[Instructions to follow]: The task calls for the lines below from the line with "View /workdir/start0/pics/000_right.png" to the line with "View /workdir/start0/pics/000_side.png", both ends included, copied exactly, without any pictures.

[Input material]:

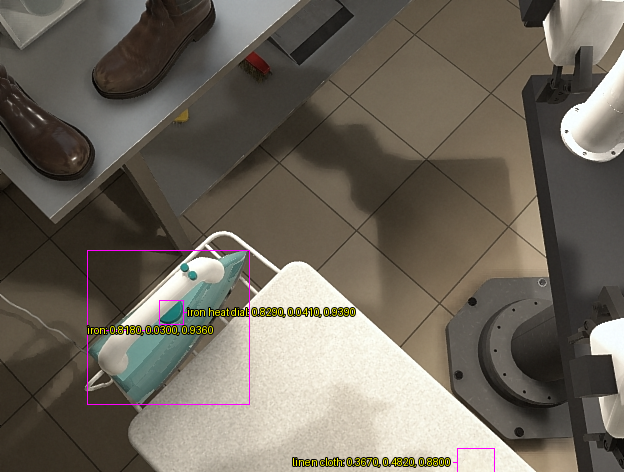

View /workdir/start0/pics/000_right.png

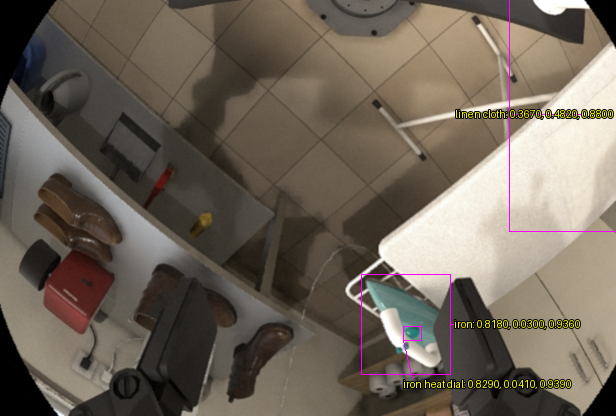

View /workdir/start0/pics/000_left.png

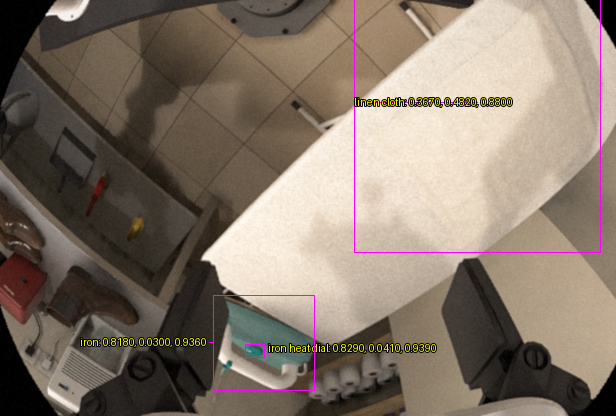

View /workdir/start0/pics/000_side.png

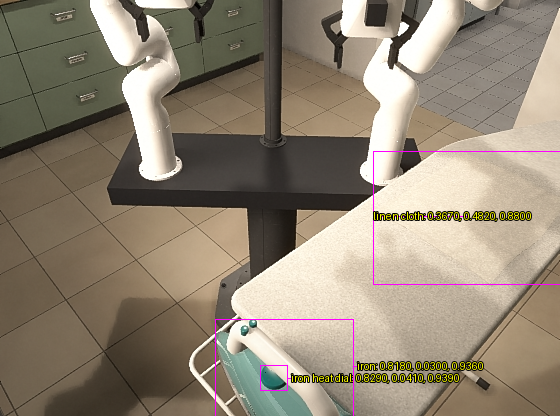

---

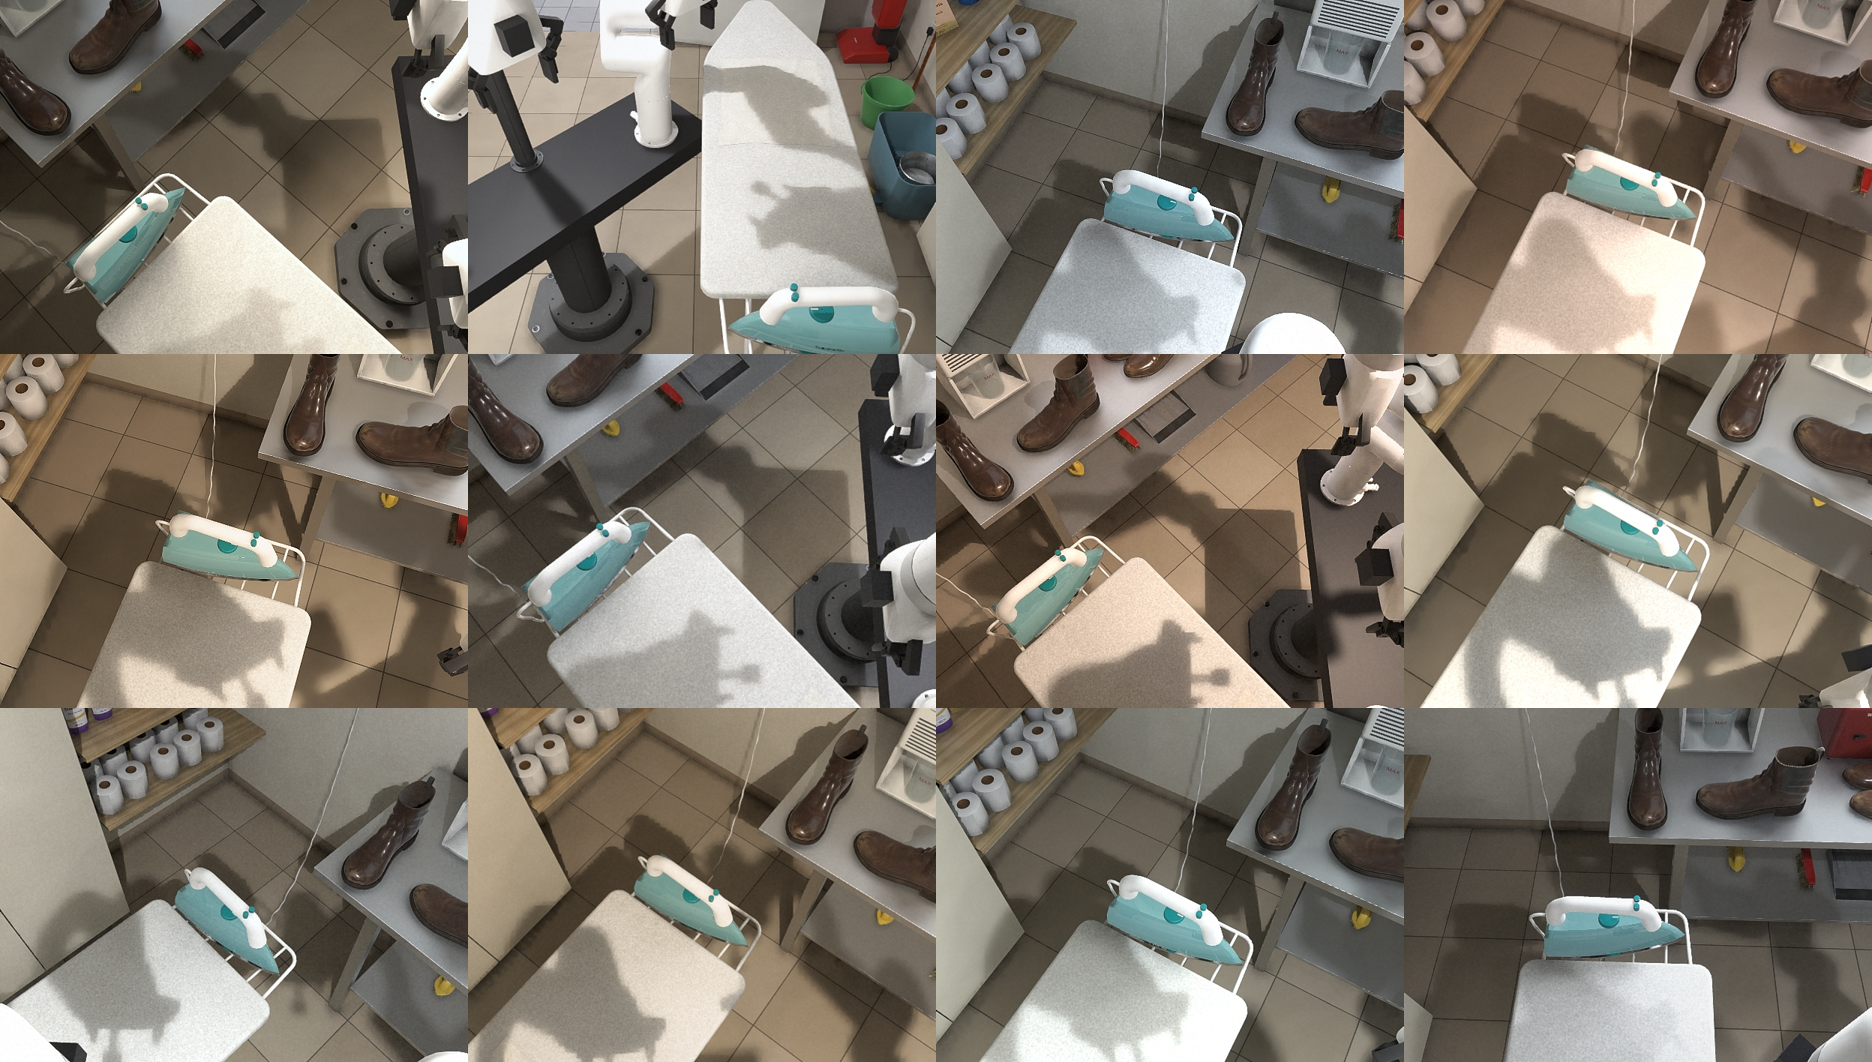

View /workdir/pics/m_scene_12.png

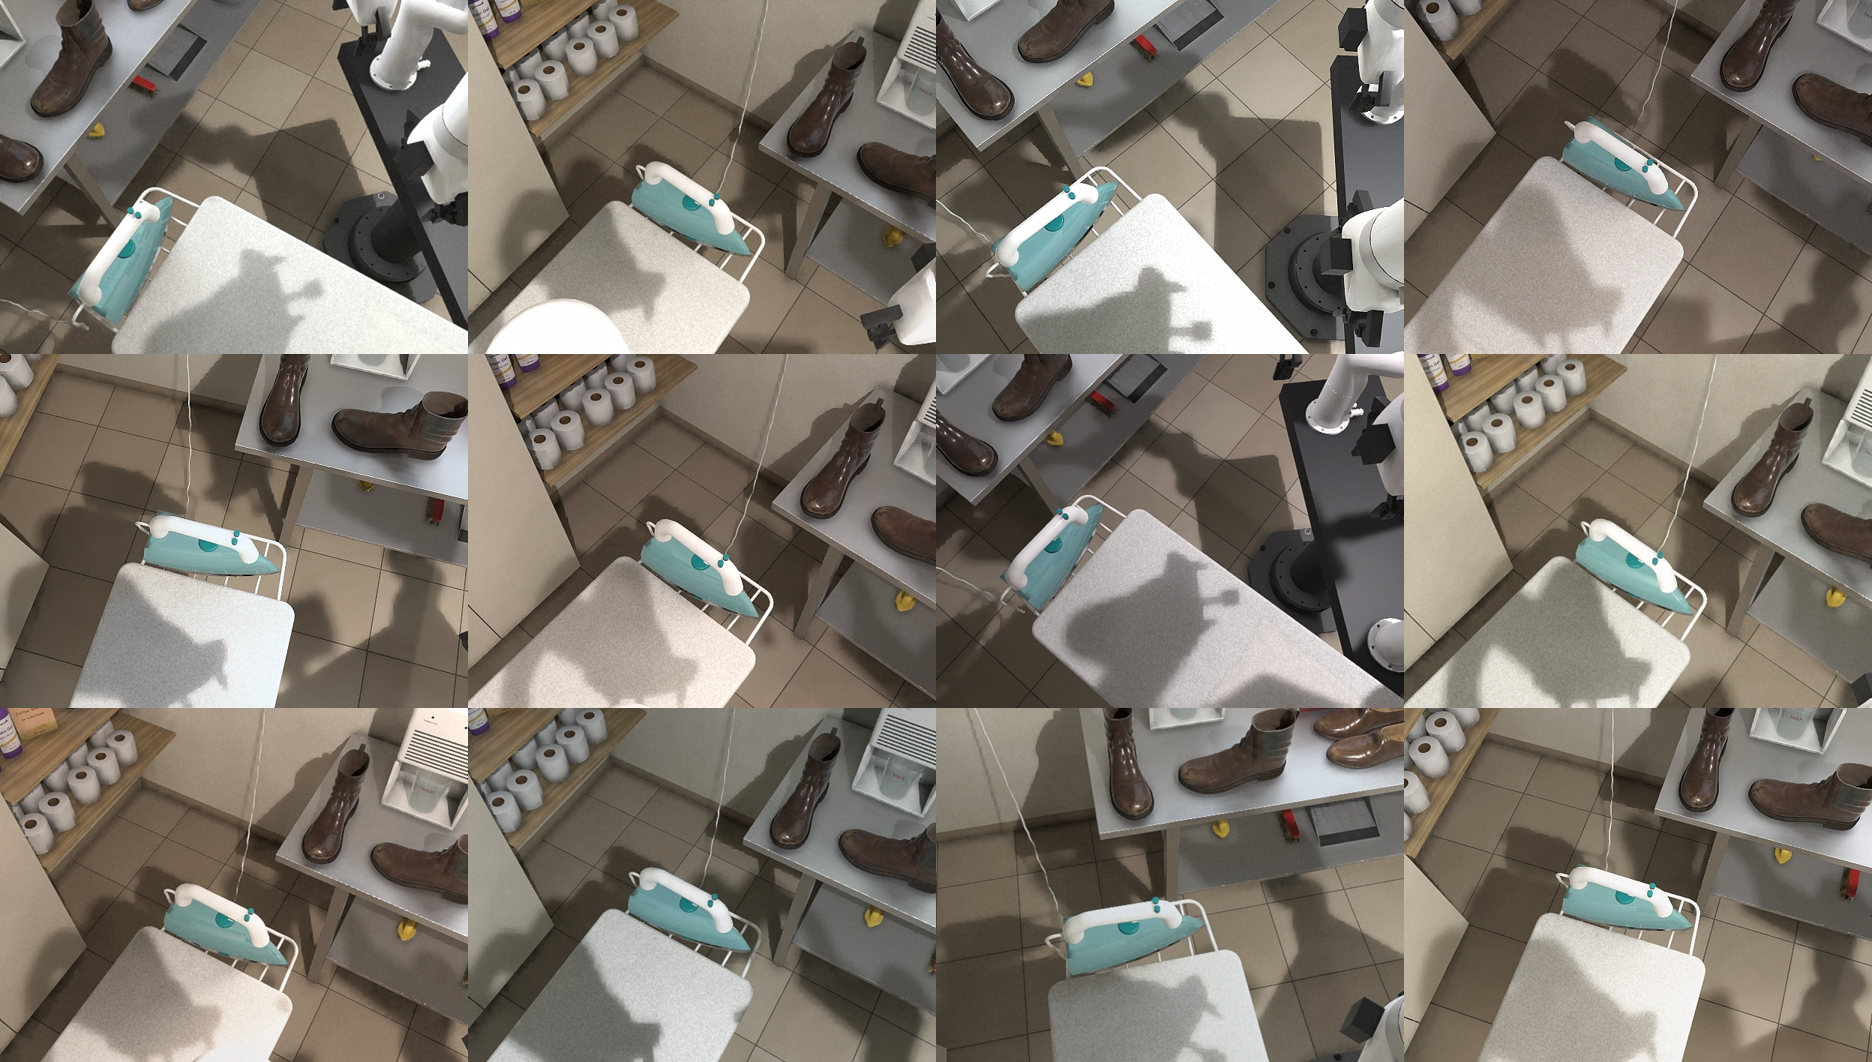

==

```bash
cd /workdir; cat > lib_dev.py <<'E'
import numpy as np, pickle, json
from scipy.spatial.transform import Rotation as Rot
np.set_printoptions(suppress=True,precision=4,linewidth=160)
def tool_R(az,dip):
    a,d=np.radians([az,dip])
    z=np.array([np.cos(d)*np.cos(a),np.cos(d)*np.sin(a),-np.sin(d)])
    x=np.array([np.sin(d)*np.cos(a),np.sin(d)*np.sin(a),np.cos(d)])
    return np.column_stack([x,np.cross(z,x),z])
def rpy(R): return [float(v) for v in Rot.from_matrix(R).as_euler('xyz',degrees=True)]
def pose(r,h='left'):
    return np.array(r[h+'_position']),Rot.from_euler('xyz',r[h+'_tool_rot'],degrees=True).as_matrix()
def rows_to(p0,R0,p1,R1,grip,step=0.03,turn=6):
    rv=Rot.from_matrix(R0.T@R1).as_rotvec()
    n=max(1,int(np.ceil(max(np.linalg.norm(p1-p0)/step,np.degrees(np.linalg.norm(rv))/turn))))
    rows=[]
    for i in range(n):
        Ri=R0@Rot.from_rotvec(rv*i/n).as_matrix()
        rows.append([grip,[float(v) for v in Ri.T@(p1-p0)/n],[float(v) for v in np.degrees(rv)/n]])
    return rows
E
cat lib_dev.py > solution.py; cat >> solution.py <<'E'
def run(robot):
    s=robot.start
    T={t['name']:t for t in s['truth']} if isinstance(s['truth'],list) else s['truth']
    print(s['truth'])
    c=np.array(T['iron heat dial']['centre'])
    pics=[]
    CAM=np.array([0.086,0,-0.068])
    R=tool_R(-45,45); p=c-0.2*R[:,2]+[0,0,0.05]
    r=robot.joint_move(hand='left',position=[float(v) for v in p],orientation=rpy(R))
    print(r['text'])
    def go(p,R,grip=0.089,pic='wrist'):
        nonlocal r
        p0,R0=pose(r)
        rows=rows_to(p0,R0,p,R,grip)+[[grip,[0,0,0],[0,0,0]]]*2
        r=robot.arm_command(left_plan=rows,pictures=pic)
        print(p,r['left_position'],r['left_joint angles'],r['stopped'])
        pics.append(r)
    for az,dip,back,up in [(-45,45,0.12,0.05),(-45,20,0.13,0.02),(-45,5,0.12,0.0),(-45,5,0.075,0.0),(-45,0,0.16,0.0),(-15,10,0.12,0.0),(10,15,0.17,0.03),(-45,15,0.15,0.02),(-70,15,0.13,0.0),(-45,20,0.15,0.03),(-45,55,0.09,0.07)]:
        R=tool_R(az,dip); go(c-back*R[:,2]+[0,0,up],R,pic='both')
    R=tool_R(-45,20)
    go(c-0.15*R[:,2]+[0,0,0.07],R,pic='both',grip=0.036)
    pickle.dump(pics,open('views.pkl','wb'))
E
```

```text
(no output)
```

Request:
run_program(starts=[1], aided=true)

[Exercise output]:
View /workdir/start0/pics/000_right.png


View /workdir/start0/pics/000_left.png


View /workdir/start0/pics/000_side.png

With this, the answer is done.